Em entrevista para A Tribuna, ex-governador e ex-prefeito de São Vicente fala sobre eventual composição do PSB com Lula

Por: Arminda Augusto  -  25/04/21  -  06:41
  Foto: Nirley Sena

Terceiro colocado na eleição de 2020 para a Prefeitura de São Paulo, o ex-governador e ex-prefeito de São Vicente Marcio França (PSB) parecia ter desaparecido da mídia. Esta semana, seu nome voltou à pauta e desta vez em cenário nacional, como eventual candidato a vice em uma composição do PSB com o PT de Lula. França desconversa, diz que não há nada nesse sentido por ora, mas admite que o partido manteve encontro com o PT, do qual também participou. Ele está se afastando do comando do partido em nível estadual para assumir a presidência da Fundação João Mangabeira, criada em 1990, destinada a fomentar novos quadros para o PSB, promovendo cursos, palestras e outras atividades.


Como tem sido sua agenda de novembro para cá, quando terminaram as eleições municipais?

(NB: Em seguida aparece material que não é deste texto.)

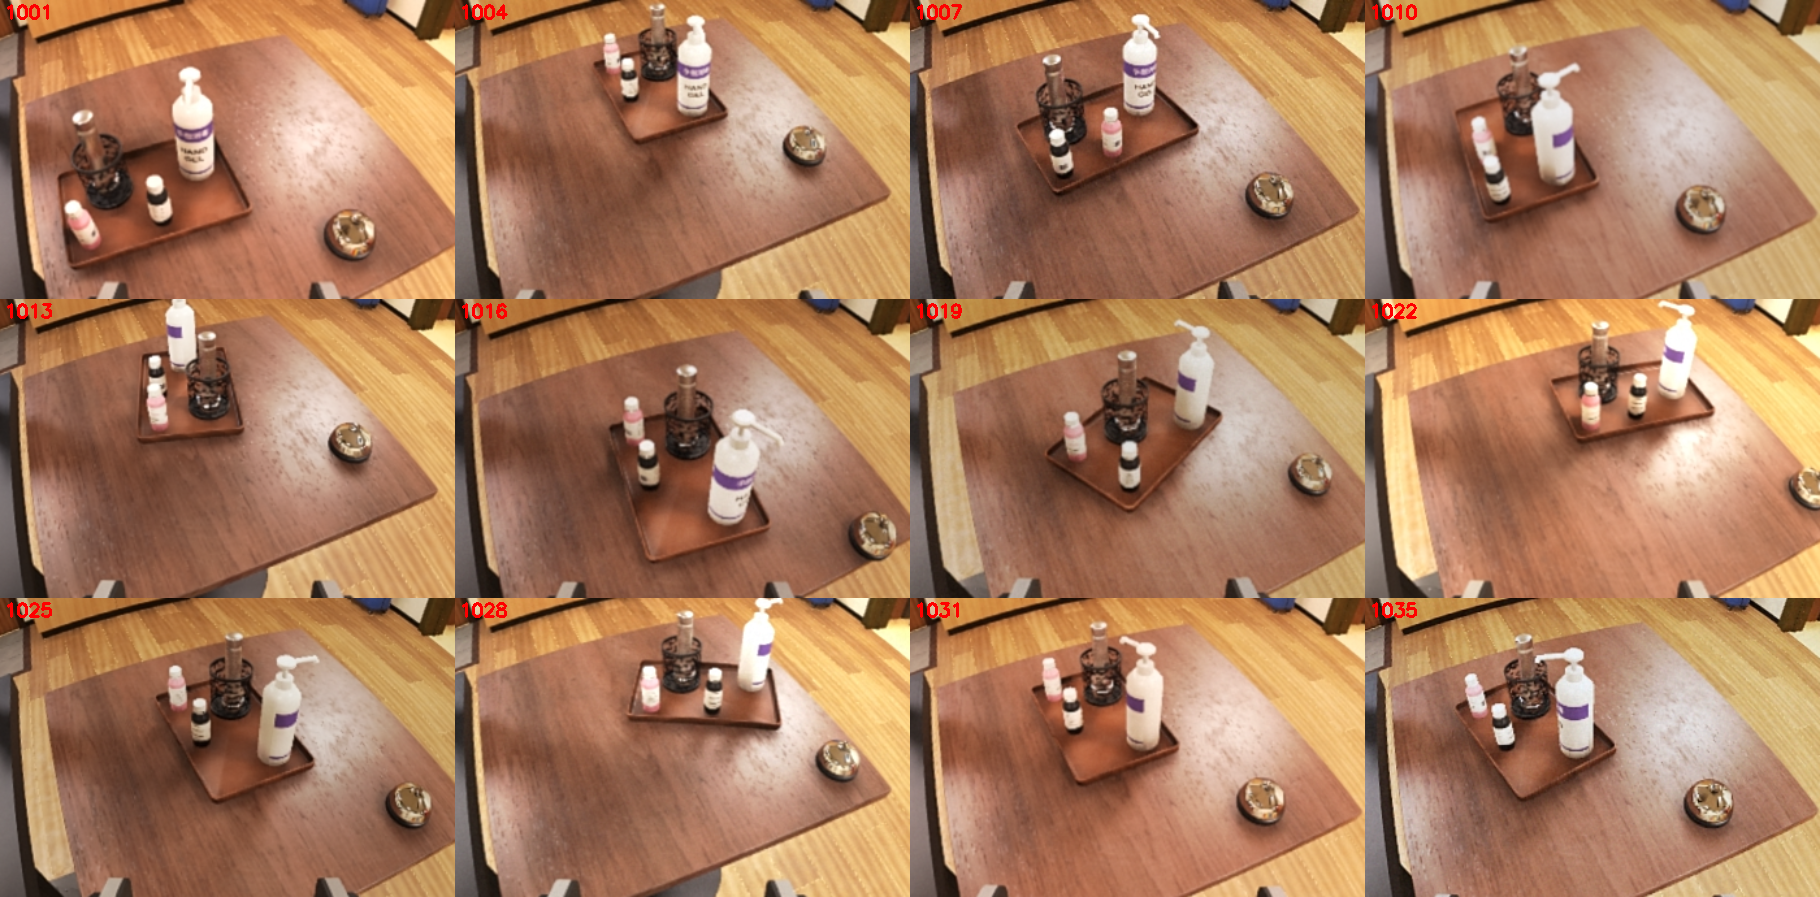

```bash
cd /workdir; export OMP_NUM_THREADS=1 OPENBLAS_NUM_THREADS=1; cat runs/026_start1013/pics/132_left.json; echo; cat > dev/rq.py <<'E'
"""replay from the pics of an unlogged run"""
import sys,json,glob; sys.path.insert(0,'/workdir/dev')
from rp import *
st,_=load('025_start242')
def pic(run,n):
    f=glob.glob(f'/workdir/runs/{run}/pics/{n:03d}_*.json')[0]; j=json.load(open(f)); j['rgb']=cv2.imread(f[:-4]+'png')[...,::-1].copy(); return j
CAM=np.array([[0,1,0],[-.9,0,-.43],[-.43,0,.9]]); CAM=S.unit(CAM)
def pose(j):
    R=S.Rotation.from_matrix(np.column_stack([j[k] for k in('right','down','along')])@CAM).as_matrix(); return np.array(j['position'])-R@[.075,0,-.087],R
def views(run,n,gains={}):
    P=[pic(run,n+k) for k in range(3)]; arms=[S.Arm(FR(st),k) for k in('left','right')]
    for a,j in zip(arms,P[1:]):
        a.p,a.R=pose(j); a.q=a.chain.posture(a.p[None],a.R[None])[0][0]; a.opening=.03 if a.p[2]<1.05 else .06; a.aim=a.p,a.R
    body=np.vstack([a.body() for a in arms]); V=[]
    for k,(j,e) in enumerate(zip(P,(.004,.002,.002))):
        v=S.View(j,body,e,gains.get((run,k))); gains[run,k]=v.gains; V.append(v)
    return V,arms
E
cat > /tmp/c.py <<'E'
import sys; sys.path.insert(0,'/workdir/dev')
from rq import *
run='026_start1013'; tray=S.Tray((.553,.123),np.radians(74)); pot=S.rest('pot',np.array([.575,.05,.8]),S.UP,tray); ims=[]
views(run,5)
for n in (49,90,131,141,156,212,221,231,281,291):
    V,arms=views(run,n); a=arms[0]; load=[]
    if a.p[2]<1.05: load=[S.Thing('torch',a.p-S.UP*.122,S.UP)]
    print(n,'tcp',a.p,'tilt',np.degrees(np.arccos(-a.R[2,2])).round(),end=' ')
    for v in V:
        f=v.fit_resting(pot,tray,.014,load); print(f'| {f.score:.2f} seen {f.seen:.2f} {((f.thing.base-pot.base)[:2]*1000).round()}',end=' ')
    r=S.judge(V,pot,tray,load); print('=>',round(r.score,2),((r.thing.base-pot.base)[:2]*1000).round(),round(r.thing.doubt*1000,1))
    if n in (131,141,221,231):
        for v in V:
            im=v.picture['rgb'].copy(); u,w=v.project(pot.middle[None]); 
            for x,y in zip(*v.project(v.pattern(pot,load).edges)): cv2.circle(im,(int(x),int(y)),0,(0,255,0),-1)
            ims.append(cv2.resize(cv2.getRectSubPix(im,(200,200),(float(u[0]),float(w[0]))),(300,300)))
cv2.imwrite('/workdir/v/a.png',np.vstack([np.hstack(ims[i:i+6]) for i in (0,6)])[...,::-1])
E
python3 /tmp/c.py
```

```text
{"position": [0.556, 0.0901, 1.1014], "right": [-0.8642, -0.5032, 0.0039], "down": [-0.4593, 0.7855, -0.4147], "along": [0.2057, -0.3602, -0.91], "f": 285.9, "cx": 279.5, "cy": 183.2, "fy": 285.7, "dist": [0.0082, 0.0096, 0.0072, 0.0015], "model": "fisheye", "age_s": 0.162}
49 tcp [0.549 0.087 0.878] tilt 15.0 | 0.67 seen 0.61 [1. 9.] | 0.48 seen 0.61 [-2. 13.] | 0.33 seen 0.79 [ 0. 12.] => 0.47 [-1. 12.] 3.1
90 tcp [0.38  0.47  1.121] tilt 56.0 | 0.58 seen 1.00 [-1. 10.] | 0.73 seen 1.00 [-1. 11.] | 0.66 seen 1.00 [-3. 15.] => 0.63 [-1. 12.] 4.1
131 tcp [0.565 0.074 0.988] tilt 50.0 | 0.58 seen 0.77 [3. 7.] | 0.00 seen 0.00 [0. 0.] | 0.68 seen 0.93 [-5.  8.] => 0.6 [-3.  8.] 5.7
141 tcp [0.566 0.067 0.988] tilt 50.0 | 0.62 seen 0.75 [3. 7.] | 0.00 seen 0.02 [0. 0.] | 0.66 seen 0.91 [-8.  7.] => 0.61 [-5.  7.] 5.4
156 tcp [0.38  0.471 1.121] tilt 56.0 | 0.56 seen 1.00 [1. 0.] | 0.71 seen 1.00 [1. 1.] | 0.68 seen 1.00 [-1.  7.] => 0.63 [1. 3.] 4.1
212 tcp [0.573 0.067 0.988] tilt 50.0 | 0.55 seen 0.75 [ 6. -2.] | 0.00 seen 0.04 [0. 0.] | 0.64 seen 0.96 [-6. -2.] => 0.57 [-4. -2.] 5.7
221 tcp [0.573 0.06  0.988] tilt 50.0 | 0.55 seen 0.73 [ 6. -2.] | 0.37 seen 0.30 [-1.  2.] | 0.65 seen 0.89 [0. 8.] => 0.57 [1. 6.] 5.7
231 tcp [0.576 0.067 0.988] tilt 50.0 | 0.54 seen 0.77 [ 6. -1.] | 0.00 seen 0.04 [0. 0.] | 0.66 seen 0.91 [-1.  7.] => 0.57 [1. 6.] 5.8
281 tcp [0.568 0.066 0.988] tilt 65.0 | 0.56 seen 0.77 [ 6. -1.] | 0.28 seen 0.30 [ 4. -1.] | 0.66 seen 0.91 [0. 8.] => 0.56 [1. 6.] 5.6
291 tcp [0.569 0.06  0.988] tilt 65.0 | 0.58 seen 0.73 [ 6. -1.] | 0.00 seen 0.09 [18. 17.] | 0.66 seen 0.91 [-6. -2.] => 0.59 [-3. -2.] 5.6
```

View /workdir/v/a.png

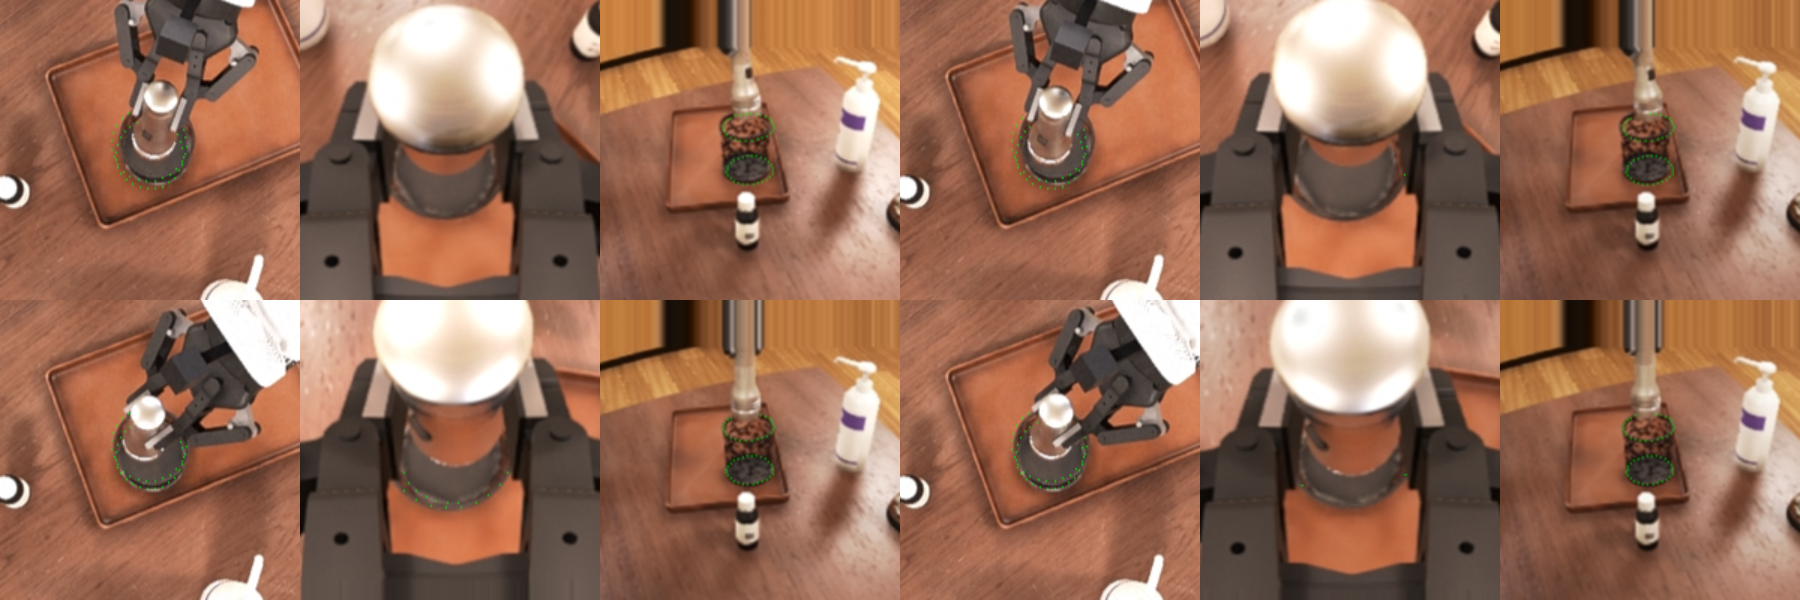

Eu vim para São Vicente dar uma assistência para a minha mãe, que tem 90 anos, minha tia de 93 e a outra tia, de 99. Não deixo elas saírem, levo tudo de que elas precisam. A Lúcia voltou para a escola. E aí surgiu essa articulação para que eu assumisse a fundação (Fundação João Mangabeira), um organismo importante para o partido. Assumi a fundação ontem e, como não pode acumular funções, devo me afastar do comando estadual do partido. O ex-prefeito de Campinas (Jonas Donizette) deve assumir.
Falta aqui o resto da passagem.